Maybe you’d prefer not to be laughed at, so it’s possible these old phrases don’t “razz your berries” like they do mine. And frankly I don’t want to embarrass my friends and family too much with my old people words, so I may not choose to do it “to the max” when I’m in public with them. But if they think my weird speech is a “bummer,” I’m guessing they won’t think it too much of a bummer simply because “bummer” is so much fun to say.
Humor can always defuse a tense situation, so if someone’s really mad at you, just say, “I’ll bet you’d like to give me a“knuckle sandwich.” If that doesn’t calm things down, ask him if he thinks you’re “cruisin’ for a bruisin’” and he may very well walk away from the argument shaking his head with a sardonic smile. Still, it’s best to avoid a possible “knuckle sandwich” situation by simply not “having a cow” over everything. If you agree that this is the “word from the bird,” then let’s hear you say “10-4 good buddy.”

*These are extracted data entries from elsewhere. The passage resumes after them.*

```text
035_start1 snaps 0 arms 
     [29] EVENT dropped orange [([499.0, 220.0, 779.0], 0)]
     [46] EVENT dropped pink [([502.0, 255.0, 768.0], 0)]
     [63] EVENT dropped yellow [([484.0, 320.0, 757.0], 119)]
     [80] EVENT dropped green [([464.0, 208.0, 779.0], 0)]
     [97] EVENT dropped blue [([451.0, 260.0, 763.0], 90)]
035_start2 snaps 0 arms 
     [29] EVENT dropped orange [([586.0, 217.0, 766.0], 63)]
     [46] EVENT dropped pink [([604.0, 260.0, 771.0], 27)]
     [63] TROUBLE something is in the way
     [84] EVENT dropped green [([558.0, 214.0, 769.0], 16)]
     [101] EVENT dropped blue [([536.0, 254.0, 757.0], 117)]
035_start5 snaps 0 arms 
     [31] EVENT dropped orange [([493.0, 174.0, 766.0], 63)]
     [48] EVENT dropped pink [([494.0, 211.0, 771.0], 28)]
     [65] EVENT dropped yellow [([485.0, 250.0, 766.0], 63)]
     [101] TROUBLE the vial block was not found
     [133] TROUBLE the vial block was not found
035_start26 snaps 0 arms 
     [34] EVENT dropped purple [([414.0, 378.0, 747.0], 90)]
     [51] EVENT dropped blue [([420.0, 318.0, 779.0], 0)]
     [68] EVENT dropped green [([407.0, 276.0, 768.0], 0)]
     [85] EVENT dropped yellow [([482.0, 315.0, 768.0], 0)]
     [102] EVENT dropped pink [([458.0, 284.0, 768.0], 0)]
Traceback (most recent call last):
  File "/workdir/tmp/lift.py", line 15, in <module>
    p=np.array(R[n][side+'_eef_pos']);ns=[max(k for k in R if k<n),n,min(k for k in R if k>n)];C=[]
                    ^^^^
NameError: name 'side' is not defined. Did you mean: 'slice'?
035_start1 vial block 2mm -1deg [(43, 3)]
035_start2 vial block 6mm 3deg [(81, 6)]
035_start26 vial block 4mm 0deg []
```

What would be funniest is if two people carried on a real conversation just using old people words. Can you imagine the expressions on the faces of anyone overhearing this conversation today?
“What’s shakin’ Daddio?”
“Nothin’, just hanging loose.”
“Far out, man. I just hope you aren’t out to lunch!”
“Whoa, take a chill pill pardner! I’m no space cadet!”
“You bet your sweet bippy you’re not! You’re a gas, bro!”
“You’re da bomb too, dude. Listen, I gotta beat feet.”
“You have to split now?”
“Yeah, time to blow. Me and my old lady are gonna catch a flick at the passion pit.”
“Gonna suck face at the drive-in, huh? Well, no makin’ whoopee now!”
“You’re bodacious, dude! Catch you on the flip side.”
So what do you say, comical communicators? Even though some might think I should “cool my jets” about these archaic phrases, I’m certain we’d hear a lot more laughter if we could convince people that old-fashioned slang is actually “the cat’s pajamas.” I say we either convince the members of this generation of the entertainment value of these words or annoy them trying.
Because if we succeed, it will be so gnarly.